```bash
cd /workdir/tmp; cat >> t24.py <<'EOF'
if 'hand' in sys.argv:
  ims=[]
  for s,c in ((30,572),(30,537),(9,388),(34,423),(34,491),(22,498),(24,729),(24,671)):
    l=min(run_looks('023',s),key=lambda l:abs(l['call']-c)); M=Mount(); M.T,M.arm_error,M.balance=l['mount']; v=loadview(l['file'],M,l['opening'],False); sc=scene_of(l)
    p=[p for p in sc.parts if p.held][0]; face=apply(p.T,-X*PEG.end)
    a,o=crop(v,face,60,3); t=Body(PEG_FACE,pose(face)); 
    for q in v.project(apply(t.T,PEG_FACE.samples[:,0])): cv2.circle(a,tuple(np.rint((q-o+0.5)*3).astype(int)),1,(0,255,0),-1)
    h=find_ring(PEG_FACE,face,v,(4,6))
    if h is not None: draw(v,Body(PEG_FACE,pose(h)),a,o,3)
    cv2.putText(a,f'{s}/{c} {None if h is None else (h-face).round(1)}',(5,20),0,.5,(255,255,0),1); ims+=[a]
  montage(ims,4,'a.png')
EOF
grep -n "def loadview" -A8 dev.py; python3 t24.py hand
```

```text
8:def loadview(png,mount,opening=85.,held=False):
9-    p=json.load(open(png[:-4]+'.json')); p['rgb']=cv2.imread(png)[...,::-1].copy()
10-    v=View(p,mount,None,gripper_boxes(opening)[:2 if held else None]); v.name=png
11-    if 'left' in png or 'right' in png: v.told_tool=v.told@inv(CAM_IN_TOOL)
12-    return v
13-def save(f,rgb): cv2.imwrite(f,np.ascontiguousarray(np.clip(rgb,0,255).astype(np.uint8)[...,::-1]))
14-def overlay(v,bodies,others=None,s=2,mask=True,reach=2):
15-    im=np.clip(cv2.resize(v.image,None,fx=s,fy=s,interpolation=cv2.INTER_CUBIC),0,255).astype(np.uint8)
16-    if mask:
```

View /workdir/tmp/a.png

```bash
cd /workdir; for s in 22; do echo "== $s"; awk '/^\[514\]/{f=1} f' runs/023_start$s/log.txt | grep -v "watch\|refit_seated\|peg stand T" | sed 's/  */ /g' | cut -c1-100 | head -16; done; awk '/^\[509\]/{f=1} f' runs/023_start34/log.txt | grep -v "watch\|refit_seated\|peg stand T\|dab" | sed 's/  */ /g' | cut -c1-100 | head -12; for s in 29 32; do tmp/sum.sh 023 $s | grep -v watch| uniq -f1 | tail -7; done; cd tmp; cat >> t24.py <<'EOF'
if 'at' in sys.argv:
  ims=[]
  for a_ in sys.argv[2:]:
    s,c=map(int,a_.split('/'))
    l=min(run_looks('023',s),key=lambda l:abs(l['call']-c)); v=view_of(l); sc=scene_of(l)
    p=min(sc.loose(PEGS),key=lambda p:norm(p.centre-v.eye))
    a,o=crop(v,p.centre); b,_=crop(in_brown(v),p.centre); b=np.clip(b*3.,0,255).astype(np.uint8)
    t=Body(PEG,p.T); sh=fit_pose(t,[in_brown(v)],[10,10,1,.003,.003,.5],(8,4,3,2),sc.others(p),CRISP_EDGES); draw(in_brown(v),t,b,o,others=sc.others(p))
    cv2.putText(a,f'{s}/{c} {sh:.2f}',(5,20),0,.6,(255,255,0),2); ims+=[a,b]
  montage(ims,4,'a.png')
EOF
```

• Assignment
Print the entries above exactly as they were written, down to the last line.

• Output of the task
```bash
cd /workdir/tmp; cat >> t24.py <<'EOF'
if 'hand' in sys.argv:
  ims=[]
  for s,c in ((30,572),(30,537),(9,388),(34,423),(34,491),(22,498),(24,729),(24,671)):
    l=min(run_looks('023',s),key=lambda l:abs(l['call']-c)); M=Mount(); M.T,M.arm_error,M.balance=l['mount']; v=loadview(l['file'],M,l['opening'],False); sc=scene_of(l)
    p=[p for p in sc.parts if p.held][0]; face=apply(p.T,-X*PEG.end)
    a,o=crop(v,face,60,3); t=Body(PEG_FACE,pose(face)); 
    for q in v.project(apply(t.T,PEG_FACE.samples[:,0])): cv2.circle(a,tuple(np.rint((q-o+0.5)*3).astype(int)),1,(0,255,0),-1)
    h=find_ring(PEG_FACE,face,v,(4,6))
    if h is not None: draw(v,Body(PEG_FACE,pose(h)),a,o,3)
    cv2.putText(a,f'{s}/{c} {None if h is None else (h-face).round(1)}',(5,20),0,.5,(255,255,0),1); ims+=[a]
  montage(ims,4,'a.png')
EOF
grep -n "def loadview" -A8 dev.py; python3 t24.py hand
```

```text
8:def loadview(png,mount,opening=85.,held=False):
9-    p=json.load(open(png[:-4]+'.json')); p['rgb']=cv2.imread(png)[...,::-1].copy()
10-    v=View(p,mount,None,gripper_boxes(opening)[:2 if held else None]); v.name=png
11-    if 'left' in png or 'right' in png: v.told_tool=v.told@inv(CAM_IN_TOOL)
12-    return v
13-def save(f,rgb): cv2.imwrite(f,np.ascontiguousarray(np.clip(rgb,0,255).astype(np.uint8)[...,::-1]))
14-def overlay(v,bodies,others=None,s=2,mask=True,reach=2):
15-    im=np.clip(cv2.resize(v.image,None,fx=s,fy=s,interpolation=cv2.INTER_CUBIC),0,255).astype(np.uint8)
16-    if mask:
```

View /workdir/tmp/a.png

```bash
cd /workdir; for s in 22; do echo "== $s"; awk '/^\[514\]/{f=1} f' runs/023_start$s/log.txt | grep -v "watch\|refit_seated\|peg stand T" | sed 's/  */ /g' | cut -c1-100 | head -16; done; awk '/^\[509\]/{f=1} f' runs/023_start34/log.txt | grep -v "watch\|refit_seated\|peg stand T\|dab" | sed 's/  */ /g' | cut -c1-100 | head -12; for s in 29 32; do tmp/sum.sh 023 $s | grep -v watch| uniq -f1 | tail -7; done; cd tmp; cat >> t24.py <<'EOF'
if 'at' in sys.argv:
  ims=[]
  for a_ in sys.argv[2:]:
    s,c=map(int,a_.split('/'))
    l=min(run_looks('023',s),key=lambda l:abs(l['call']-c)); v=view_of(l); sc=scene_of(l)
    p=min(sc.loose(PEGS),key=lambda p:norm(p.centre-v.eye))
    a,o=crop(v,p.centre); b,_=crop(in_brown(v),p.centre); b=np.clip(b*3.,0,255).astype(np.uint8)
    t=Body(PEG,p.T); sh=fit_pose(t,[in_brown(v)],[10,10,1,.003,.003,.5],(8,4,3,2),sc.others(p),CRISP_EDGES); draw(in_brown(v),t,b,o,others=sc.others(p))
    cv2.putText(a,f'{s}/{c} {sh:.2f}',(5,20),0,.6,(255,255,0),2); ims+=[a,b]
  montage(ims,4,'a.png')
EOF
```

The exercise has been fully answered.